"(...)Por sobre o verde turvo do amplo rio Os circunflexos brancos das gaivotas... Por sobre a alma o adejar inútil Do que não foi, nem pôde ser, e é tudo. Dá-me mais vinho, porque a vida é nada."
Do poema "Há Doenças piores que as Doenças" de Fernando Pessoa
Um dos maiores poeta do mundo, Fernando Pessoa era conhecido também por seu gosto pelos vinhos de sua terra. A menção a eles está em várias de suas obras, escritas em estilos particulares para combinar com as quatro personalidades de nomes diferentes adotadas pelo artista.
Da mesma forma que o poeta, os vinhos portugueses guardam em suas garrafas uma rima rica e nobre, tão variada como as muitas personalidades de seu poeta maior.
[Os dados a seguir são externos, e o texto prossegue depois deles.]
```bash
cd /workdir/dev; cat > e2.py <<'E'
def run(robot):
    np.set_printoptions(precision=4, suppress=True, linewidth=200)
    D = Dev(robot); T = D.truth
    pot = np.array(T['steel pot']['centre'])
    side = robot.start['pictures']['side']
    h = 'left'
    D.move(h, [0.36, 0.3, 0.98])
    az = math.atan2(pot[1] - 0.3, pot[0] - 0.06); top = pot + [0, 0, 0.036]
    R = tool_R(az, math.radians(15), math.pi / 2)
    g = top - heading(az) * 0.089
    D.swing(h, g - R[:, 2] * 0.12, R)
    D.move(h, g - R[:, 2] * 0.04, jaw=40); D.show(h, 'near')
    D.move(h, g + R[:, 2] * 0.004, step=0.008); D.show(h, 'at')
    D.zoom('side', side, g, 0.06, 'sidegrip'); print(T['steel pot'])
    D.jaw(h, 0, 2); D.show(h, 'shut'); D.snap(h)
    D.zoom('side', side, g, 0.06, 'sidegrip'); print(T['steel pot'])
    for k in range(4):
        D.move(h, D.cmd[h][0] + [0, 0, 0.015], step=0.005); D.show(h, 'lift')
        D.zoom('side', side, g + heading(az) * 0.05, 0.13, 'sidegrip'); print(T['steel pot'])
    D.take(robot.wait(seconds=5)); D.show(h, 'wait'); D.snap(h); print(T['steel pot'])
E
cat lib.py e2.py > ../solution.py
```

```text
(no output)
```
São suas castas de uvas, tesouro em cachos, que diferenciam Portugal do resto do mundo do vinho.
O país possui cerca de 300 castas autóctones (cepas que não vieram de outras terras e são nativas de uma região particular), fazendo dele um dos lugares com maior patrimônio genético do mundo vitícola. É óbvio que nem todas têm a mesma importância e nem mesmo estão bem implantadas em todo o território lusitano.
Na verdade, essa diferenciação por regiões é um reforço ainda maior para a qualidade das variedades, como atestam ícones como o Vinho Verde produzido na sub-região de Monção, dentro do Minho, com a uva branca Alvarinho, que até bem pouco tempo só podia ser encontrada na vizinha Espanha - na região da Galícia, com o nome Albariño.
A Alvarinho, originária da bacia do Rio Minho, é uma uva branca de casca grossa e polpa carnuda, que produz pouco suco, mas o fermentado dele resulta em vinhos brancos um pouco mais alcoólicos, frutados, longevos e encorpados do que as outras variedades brancas do Minho - como a Loureiro (que tem esse nome por, obviamente, ter aromas que remetem à folha de louro) e a Trajadura (que rende pouco, mas tem alta qualidade).
Também importante no Minho é a branca Arinto (ou Pedernã), originária da Estremadura. É das castas brancas mais ecléticas em território lusitano, disseminada por todo o país e com boa adaptação em diferentes terroirs. Ela tanto produz elegantes e aromáticos Vinhos Verdes como confere frescor aos brancos do Alentejo.
A Cepa Nacional
Na opinião do enólogo português João Santos, um dos diretores da Vinibrasil (empresa que faz parte do grupo Dão Sul e produz vinhos no semiárido nordestino), as duas castas brancas acima mencionadas são as mais importantes do país e estão em companhia de uma tinta fundamental para a história e a consagração do vinho português, a Touriga Nacional.
"Essa casta se originou nas regiões do Dão e do Douro, mas, na última década, tem se expandido por todo o país. E mesmo internacionalmente, quer seja na Austrália, África do Sul ou até no Brasil. Ela é considerada o ex-líbris das castas tintas portuguesas, originando vinhos muito aromáticos e com grande capacidade de envelhecimento", explica João Santos.
Ela é uma planta vigorosa, mas com baixíssima produtividade - principalmente na região do Alto Douro. É bastante resistente a doenças e tem grãos pequenos. Seus vinhos são, em geral, muito escuros e com aromas poderosos de frutas em compota e florais.
É das cepas mais importantes na composição do Vinho do Porto, mas também dá bons vinhos varietais, de corpo médio e bom equilíbrio. As castas autóctones portuguesas têm, na geografia do país, sua razão de ser. Apesar de estar no continente europeu, Portugal desfruta de uma posição geográfica única e de condições climáticas muito diferentes do resto da Europa - incluindo aí os ventos quentes que chegam do norte da África.
Dessa forma, suas castas foram mantidas protegidas e, com poucas exceções, não encontraram terroir que lhes conviesse em outras partes, mantendo suas características através dos séculos. Outro dado importante é que, sendo um país de produção antiga e tradicional de vinhos, as leis portuguesas protegem suas castas e limitam a entrada de outras variedades.
"Para cada região, há uma listagem de castas recomendadas e também de castas autorizadas para a produção dos vinhos com Denominação de Origem.
A introdução de castas francesas até existe, mas elas fazem parte das autorizadas e, geralmente, sua quantidade percentual é inferior ao das portuguesas", esclarece João Santos. Ele acredita, ainda, que o fato de ter variedades de outros países faz parte da globalização e não vê mal algum - quando essas uvas dão origem a vinhos de elevada qualidade.